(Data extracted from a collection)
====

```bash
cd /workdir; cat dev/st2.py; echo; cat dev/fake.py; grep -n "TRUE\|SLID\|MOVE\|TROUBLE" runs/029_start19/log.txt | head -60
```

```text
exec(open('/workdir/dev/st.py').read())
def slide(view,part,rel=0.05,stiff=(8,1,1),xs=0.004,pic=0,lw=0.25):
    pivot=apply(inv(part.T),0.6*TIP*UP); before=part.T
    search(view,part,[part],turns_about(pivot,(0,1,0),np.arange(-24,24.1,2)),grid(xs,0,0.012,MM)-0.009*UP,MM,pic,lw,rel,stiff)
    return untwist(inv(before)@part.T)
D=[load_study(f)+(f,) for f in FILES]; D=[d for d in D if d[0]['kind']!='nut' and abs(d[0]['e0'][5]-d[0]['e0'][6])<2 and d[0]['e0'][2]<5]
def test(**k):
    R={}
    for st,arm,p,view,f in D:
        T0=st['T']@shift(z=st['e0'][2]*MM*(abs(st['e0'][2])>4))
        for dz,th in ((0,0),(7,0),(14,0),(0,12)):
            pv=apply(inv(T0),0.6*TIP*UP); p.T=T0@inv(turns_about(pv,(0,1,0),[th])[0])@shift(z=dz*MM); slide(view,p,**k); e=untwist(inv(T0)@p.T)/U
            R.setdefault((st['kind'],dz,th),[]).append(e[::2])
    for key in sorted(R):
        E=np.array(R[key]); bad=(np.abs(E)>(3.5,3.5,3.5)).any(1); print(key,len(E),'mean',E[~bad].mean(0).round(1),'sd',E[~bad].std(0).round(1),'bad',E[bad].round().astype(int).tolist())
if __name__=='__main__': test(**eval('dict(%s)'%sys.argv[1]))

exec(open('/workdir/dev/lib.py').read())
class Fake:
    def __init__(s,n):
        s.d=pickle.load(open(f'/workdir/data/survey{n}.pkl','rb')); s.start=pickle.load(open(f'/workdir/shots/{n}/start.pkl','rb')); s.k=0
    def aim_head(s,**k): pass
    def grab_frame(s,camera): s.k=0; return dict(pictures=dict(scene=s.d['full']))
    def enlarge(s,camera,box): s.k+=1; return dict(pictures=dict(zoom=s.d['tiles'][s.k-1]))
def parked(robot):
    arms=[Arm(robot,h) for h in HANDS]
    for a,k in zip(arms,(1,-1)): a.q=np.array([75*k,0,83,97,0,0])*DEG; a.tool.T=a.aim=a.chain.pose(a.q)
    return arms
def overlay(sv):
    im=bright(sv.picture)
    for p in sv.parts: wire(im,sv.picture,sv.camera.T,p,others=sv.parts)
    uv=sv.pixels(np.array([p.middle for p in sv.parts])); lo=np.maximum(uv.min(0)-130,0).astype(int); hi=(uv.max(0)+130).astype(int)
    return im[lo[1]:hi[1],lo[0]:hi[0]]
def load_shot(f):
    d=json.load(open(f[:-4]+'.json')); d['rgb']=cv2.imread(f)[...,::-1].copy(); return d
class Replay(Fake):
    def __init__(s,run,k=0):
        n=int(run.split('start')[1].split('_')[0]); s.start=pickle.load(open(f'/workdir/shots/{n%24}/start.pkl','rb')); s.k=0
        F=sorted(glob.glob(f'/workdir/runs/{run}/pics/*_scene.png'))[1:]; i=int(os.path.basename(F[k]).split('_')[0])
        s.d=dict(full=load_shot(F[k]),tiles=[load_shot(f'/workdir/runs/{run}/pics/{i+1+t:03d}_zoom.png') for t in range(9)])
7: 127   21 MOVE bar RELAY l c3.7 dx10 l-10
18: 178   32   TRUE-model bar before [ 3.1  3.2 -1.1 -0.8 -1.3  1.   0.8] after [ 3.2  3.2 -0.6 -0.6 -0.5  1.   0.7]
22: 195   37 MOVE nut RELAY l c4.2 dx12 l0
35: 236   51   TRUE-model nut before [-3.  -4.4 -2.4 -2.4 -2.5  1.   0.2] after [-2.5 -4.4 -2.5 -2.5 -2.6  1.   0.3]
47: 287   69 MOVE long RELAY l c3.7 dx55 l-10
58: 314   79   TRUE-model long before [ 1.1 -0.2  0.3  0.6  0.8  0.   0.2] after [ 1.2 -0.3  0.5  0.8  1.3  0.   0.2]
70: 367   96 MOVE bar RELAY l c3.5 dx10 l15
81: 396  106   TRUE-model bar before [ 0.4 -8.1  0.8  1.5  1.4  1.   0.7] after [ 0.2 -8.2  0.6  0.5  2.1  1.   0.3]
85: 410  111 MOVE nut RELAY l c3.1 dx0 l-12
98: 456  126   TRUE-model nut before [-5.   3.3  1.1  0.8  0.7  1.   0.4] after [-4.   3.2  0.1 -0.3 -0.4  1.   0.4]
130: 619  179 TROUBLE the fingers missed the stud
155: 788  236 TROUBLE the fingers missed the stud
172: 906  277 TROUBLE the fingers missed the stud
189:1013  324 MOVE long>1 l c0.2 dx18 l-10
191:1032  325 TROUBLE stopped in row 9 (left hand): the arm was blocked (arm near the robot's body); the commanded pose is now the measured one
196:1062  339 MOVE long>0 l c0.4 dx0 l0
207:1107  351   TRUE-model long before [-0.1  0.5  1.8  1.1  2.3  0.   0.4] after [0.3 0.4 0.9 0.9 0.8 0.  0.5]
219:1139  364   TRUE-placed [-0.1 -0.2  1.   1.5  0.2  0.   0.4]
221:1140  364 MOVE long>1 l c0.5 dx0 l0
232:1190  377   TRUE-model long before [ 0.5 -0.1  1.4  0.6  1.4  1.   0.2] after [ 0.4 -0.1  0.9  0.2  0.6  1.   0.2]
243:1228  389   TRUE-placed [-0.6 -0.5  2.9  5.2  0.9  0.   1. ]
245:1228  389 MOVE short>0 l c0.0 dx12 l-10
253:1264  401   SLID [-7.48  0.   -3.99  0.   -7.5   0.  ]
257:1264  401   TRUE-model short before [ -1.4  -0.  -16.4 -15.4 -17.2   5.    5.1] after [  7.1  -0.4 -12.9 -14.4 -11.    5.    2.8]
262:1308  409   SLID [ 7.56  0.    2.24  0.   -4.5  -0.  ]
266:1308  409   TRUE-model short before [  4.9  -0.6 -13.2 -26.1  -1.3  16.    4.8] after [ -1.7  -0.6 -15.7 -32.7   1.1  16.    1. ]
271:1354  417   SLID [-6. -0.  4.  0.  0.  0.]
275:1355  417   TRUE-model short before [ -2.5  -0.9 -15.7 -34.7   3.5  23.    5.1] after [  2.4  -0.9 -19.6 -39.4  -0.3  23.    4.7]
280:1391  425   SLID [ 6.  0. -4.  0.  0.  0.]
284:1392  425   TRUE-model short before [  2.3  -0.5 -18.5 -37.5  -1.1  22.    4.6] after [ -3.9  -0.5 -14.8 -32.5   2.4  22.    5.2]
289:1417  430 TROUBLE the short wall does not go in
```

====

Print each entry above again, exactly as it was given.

```bash
cd /workdir; cat dev/st2.py; echo; cat dev/fake.py; grep -n "TRUE\|SLID\|MOVE\|TROUBLE" runs/029_start19/log.txt | head -60
```

```text
exec(open('/workdir/dev/st.py').read())
def slide(view,part,rel=0.05,stiff=(8,1,1),xs=0.004,pic=0,lw=0.25):
    pivot=apply(inv(part.T),0.6*TIP*UP); before=part.T
    search(view,part,[part],turns_about(pivot,(0,1,0),np.arange(-24,24.1,2)),grid(xs,0,0.012,MM)-0.009*UP,MM,pic,lw,rel,stiff)
    return untwist(inv(before)@part.T)
D=[load_study(f)+(f,) for f in FILES]; D=[d for d in D if d[0]['kind']!='nut' and abs(d[0]['e0'][5]-d[0]['e0'][6])<2 and d[0]['e0'][2]<5]
def test(**k):
    R={}
    for st,arm,p,view,f in D:
        T0=st['T']@shift(z=st['e0'][2]*MM*(abs(st['e0'][2])>4))
        for dz,th in ((0,0),(7,0),(14,0),(0,12)):
            pv=apply(inv(T0),0.6*TIP*UP); p.T=T0@inv(turns_about(pv,(0,1,0),[th])[0])@shift(z=dz*MM); slide(view,p,**k); e=untwist(inv(T0)@p.T)/U
            R.setdefault((st['kind'],dz,th),[]).append(e[::2])
    for key in sorted(R):
        E=np.array(R[key]); bad=(np.abs(E)>(3.5,3.5,3.5)).any(1); print(key,len(E),'mean',E[~bad].mean(0).round(1),'sd',E[~bad].std(0).round(1),'bad',E[bad].round().astype(int).tolist())
if __name__=='__main__': test(**eval('dict(%s)'%sys.argv[1]))

exec(open('/workdir/dev/lib.py').read())
class Fake:
    def __init__(s,n):
        s.d=pickle.load(open(f'/workdir/data/survey{n}.pkl','rb')); s.start=pickle.load(open(f'/workdir/shots/{n}/start.pkl','rb')); s.k=0
    def aim_head(s,**k): pass
    def grab_frame(s,camera): s.k=0; return dict(pictures=dict(scene=s.d['full']))
    def enlarge(s,camera,box): s.k+=1; return dict(pictures=dict(zoom=s.d['tiles'][s.k-1]))
def parked(robot):
    arms=[Arm(robot,h) for h in HANDS]
    for a,k in zip(arms,(1,-1)): a.q=np.array([75*k,0,83,97,0,0])*DEG; a.tool.T=a.aim=a.chain.pose(a.q)
    return arms
def overlay(sv):
    im=bright(sv.picture)
    for p in sv.parts: wire(im,sv.picture,sv.camera.T,p,others=sv.parts)
    uv=sv.pixels(np.array([p.middle for p in sv.parts])); lo=np.maximum(uv.min(0)-130,0).astype(int); hi=(uv.max(0)+130).astype(int)
    return im[lo[1]:hi[1],lo[0]:hi[0]]
def load_shot(f):
    d=json.load(open(f[:-4]+'.json')); d['rgb']=cv2.imread(f)[...,::-1].copy(); return d
class Replay(Fake):
    def __init__(s,run,k=0):
        n=int(run.split('start')[1].split('_')[0]); s.start=pickle.load(open(f'/workdir/shots/{n%24}/start.pkl','rb')); s.k=0
        F=sorted(glob.glob(f'/workdir/runs/{run}/pics/*_scene.png'))[1:]; i=int(os.path.basename(F[k]).split('_')[0])
        s.d=dict(full=load_shot(F[k]),tiles=[load_shot(f'/workdir/runs/{run}/pics/{i+1+t:03d}_zoom.png') for t in range(9)])
7: 127   21 MOVE bar RELAY l c3.7 dx10 l-10
18: 178   32   TRUE-model bar before [ 3.1  3.2 -1.1 -0.8 -1.3  1.   0.8] after [ 3.2  3.2 -0.6 -0.6 -0.5  1.   0.7]
22: 195   37 MOVE nut RELAY l c4.2 dx12 l0
35: 236   51   TRUE-model nut before [-3.  -4.4 -2.4 -2.4 -2.5  1.   0.2] after [-2.5 -4.4 -2.5 -2.5 -2.6  1.   0.3]
47: 287   69 MOVE long RELAY l c3.7 dx55 l-10
58: 314   79   TRUE-model long before [ 1.1 -0.2  0.3  0.6  0.8  0.   0.2] after [ 1.2 -0.3  0.5  0.8  1.3  0.   0.2]
70: 367   96 MOVE bar RELAY l c3.5 dx10 l15
81: 396  106   TRUE-model bar before [ 0.4 -8.1  0.8  1.5  1.4  1.   0.7] after [ 0.2 -8.2  0.6  0.5  2.1  1.   0.3]
85: 410  111 MOVE nut RELAY l c3.1 dx0 l-12
98: 456  126   TRUE-model nut before [-5.   3.3  1.1  0.8  0.7  1.   0.4] after [-4.   3.2  0.1 -0.3 -0.4  1.   0.4]
130: 619  179 TROUBLE the fingers missed the stud
155: 788  236 TROUBLE the fingers missed the stud
172: 906  277 TROUBLE the fingers missed the stud
189:1013  324 MOVE long>1 l c0.2 dx18 l-10
191:1032  325 TROUBLE stopped in row 9 (left hand): the arm was blocked (arm near the robot's body); the commanded pose is now the measured one
196:1062  339 MOVE long>0 l c0.4 dx0 l0
207:1107  351   TRUE-model long before [-0.1  0.5  1.8  1.1  2.3  0.   0.4] after [0.3 0.4 0.9 0.9 0.8 0.  0.5]
219:1139  364   TRUE-placed [-0.1 -0.2  1.   1.5  0.2  0.   0.4]
221:1140  364 MOVE long>1 l c0.5 dx0 l0
232:1190  377   TRUE-model long before [ 0.5 -0.1  1.4  0.6  1.4  1.   0.2] after [ 0.4 -0.1  0.9  0.2  0.6  1.   0.2]
243:1228  389   TRUE-placed [-0.6 -0.5  2.9  5.2  0.9  0.   1. ]
245:1228  389 MOVE short>0 l c0.0 dx12 l-10
253:1264  401   SLID [-7.48  0.   -3.99  0.   -7.5   0.  ]
257:1264  401   TRUE-model short before [ -1.4  -0.  -16.4 -15.4 -17.2   5.    5.1] after [  7.1  -0.4 -12.9 -14.4 -11.    5.    2.8]
262:1308  409   SLID [ 7.56  0.    2.24  0.   -4.5  -0.  ]
266:1308  409   TRUE-model short before [  4.9  -0.6 -13.2 -26.1  -1.3  16.    4.8] after [ -1.7  -0.6 -15.7 -32.7   1.1  16.    1. ]
271:1354  417   SLID [-6. -0.  4.  0.  0.  0.]
275:1355  417   TRUE-model short before [ -2.5  -0.9 -15.7 -34.7   3.5  23.    5.1] after [  2.4  -0.9 -19.6 -39.4  -0.3  23.    4.7]
280:1391  425   SLID [ 6.  0. -4.  0.  0.  0.]
284:1392  425   TRUE-model short before [  2.3  -0.5 -18.5 -37.5  -1.1  22.    4.6] after [ -3.9  -0.5 -14.8 -32.5   2.4  22.    5.2]
289:1417  430 TROUBLE the short wall does not go in
```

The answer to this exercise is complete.